PS : Je suis membre moi-même de l’association Henri-Pézerat (ici), qui soutient les victimes de la bombe, et je me suis rendu à ce titre à Brest, le 2 avril, pour une conférence de presse, en compagnie d’Annie Thébaud-Mony. Il n’est pas interdit d’adhérer. Il est même possible de soutenir.

8 réflexions sur « L’affaire des irradiés de Brest »
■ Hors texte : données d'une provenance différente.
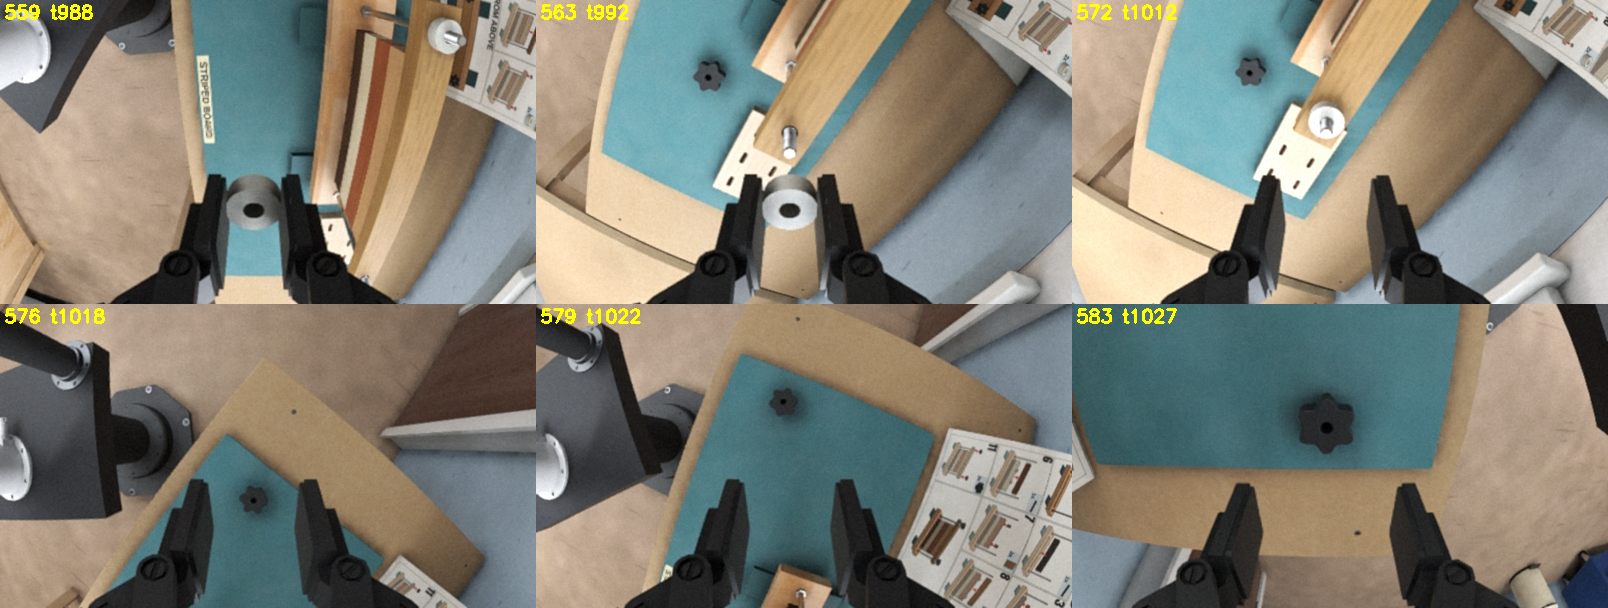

  1. Oui! L’armée tue, c’est plus ou moins visible. L’histoire est truffée d’innocents aux mains sales victimes et acteurs d’idéologies destructrices.
    Doit-on se poser la question de notre participation aux entreprises de mort sans systématiquement en reposer la faute sur autrui. Un autrui invisible et collectif dont on serait toujours la victime. En ce cas, il ne reste plus qu’a trouver le fusible et plus il fera le buzz plus il animera nos médias. C’est là une bonne façon de nous dédouaner de notre responsabilité. Je salue au passage tout ceux qu’ont le courage, l’énergie de ne pas céder aux honneurs faciles, compromettantes et rémunératrice qui en feraient céder plus d’un a qui n’y est confronté. la vindicte est la preuve de la faiblesse qui ne peut être lu que par la faute d’autrui.

  2. Ce qui veut dire, que comme pour les essais nucléaires, les déchets et les centrales on nous aurait menti, après Reggane, Fangantofa et Mururoa, la grande muette porte bien son nom.